Abnormal response of urinary eicosanoid system to norepinephrine infusion in patients with essential hypertension.

To define the role of the renal eicosanoid system in sustaining renal homeostasis in hypertension, we investigated the alterations in urinary excretions of 6-keto-prostaglandin F1 alpha (6-keto-PGF1 alpha), a stable metabolite of vasodepressor prostacyclin, and thromboxane B2 (TXB2), a stable metabolite of vasoconstrictor TXA2, when norepinephrine was continuously infused for 90 min in hypertensive (n = 13) and normotensive subjects (n = 14). There was no difference in plasma norepinephrine concentration after the infusion between the hypertensive and the normotensive subjects. Moreover, the percent changes in renal vascular resistance elicited by norepinephrine in the hypertensives were equal to those of the normotensive subjects. In the normotensive subjects, the norepinephrine infusion significantly increased urinary 6-keto-PGF1 alpha excretion and decreased urinary excretion of TX, both of which are beneficial for sustaining renal function. In fact, the greater the production of renal 6-keto-PGF1 alpha was, the less the reduction of renal blood flow and urinary sodium excretion was.
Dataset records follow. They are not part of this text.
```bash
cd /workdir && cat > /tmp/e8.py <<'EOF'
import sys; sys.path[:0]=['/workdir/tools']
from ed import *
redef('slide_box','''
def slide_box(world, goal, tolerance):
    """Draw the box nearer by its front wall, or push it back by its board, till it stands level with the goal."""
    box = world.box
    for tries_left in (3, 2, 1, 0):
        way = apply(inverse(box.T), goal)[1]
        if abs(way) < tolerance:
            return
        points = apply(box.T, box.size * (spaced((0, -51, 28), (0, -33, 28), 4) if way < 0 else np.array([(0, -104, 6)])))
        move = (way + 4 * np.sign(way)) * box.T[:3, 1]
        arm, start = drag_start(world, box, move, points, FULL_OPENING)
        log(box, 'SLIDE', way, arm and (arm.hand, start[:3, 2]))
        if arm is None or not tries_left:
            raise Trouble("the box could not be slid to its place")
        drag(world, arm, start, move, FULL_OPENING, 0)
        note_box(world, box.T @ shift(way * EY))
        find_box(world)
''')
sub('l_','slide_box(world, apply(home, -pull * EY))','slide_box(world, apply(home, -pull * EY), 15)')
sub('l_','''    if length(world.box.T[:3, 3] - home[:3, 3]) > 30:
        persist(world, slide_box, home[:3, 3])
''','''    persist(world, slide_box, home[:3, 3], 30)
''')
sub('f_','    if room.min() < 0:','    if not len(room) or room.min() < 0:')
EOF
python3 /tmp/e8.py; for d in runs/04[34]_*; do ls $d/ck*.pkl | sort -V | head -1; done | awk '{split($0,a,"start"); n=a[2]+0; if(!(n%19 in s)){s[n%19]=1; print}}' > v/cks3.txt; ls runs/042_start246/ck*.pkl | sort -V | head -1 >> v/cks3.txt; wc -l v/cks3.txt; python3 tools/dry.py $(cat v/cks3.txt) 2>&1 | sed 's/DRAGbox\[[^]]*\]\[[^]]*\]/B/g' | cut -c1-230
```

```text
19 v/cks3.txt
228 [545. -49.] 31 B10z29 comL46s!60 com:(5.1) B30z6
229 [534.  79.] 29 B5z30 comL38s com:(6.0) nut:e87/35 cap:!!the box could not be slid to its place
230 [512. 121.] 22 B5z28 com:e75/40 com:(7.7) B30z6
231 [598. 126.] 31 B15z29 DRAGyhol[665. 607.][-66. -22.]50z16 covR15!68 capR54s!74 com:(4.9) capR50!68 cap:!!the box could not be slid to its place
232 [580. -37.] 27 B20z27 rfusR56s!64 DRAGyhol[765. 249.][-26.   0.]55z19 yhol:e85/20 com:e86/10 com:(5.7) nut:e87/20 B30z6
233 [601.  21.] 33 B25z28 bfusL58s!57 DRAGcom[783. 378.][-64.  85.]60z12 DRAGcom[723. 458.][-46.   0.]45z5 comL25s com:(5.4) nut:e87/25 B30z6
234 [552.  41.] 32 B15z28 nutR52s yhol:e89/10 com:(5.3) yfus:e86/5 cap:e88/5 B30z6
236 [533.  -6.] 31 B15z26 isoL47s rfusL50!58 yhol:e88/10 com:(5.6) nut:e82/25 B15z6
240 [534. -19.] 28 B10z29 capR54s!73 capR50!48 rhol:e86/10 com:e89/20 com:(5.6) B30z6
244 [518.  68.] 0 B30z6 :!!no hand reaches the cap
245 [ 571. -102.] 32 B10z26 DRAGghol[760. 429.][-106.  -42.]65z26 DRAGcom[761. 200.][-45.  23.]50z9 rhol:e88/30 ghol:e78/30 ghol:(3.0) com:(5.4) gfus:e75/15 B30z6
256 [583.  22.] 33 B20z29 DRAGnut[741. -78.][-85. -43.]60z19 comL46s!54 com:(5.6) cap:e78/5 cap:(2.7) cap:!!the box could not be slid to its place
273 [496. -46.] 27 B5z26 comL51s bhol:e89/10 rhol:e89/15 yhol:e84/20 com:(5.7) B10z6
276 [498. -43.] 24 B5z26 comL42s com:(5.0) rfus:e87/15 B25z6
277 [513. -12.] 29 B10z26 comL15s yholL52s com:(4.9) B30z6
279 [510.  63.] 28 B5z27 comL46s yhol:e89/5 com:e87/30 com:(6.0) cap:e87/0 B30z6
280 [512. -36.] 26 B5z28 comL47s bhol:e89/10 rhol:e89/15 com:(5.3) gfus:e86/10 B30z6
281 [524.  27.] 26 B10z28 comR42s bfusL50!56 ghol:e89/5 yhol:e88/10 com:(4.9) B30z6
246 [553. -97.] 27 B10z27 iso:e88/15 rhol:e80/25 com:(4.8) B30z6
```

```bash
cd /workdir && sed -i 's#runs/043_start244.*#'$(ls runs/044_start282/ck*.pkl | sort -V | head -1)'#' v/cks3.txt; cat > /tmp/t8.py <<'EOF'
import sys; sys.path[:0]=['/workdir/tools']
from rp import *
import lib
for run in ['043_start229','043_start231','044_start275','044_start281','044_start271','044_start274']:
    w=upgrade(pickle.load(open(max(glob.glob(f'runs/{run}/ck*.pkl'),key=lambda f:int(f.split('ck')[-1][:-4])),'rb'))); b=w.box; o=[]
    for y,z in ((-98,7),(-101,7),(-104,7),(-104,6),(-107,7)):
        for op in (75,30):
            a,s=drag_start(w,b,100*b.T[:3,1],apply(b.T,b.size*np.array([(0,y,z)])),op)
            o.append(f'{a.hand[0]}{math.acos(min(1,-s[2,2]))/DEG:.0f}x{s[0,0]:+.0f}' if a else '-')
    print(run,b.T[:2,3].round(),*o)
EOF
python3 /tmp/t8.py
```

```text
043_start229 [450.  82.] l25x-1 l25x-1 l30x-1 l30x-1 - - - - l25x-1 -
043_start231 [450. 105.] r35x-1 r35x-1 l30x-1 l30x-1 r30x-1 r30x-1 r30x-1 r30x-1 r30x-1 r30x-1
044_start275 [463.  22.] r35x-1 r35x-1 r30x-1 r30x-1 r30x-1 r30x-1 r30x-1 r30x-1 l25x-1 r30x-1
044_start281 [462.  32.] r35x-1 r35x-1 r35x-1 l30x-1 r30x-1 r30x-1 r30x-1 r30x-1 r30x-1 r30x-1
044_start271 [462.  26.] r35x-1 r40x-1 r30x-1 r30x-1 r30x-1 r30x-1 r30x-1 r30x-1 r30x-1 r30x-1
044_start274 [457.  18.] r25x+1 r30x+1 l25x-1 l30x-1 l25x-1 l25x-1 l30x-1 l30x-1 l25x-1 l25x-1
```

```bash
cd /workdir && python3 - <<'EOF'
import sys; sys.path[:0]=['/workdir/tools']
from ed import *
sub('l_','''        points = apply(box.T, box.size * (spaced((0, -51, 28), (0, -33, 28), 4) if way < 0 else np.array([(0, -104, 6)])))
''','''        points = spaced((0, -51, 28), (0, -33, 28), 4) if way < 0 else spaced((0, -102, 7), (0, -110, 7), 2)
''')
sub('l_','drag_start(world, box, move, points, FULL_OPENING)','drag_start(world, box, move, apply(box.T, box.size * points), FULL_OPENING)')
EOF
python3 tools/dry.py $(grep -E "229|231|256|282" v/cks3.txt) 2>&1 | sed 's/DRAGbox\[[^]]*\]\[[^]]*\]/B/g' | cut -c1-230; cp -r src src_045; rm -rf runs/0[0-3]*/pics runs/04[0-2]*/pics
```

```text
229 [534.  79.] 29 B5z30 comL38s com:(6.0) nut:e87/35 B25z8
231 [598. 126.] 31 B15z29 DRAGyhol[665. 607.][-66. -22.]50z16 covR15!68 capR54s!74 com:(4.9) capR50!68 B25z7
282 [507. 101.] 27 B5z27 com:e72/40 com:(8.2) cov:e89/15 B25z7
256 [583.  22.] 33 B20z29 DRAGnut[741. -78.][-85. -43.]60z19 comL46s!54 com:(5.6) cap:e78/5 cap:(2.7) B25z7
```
In the hypertensive subjects, however, these normal responses of the renal eicosanoid system, seen in the normotensives, were abolished; urinary 6-keto-PGF1 alpha was unaltered and thromboxane generation was rather increased. Thus, the renal eicosanoid system dysfunctions in hypertensive subjects when the renal circulation is challenged by norepinephrine. These abnormal responses are likely to cause sodium retention and could contribute, in part, to the hypertensive mechanism in patients with essential hypertension.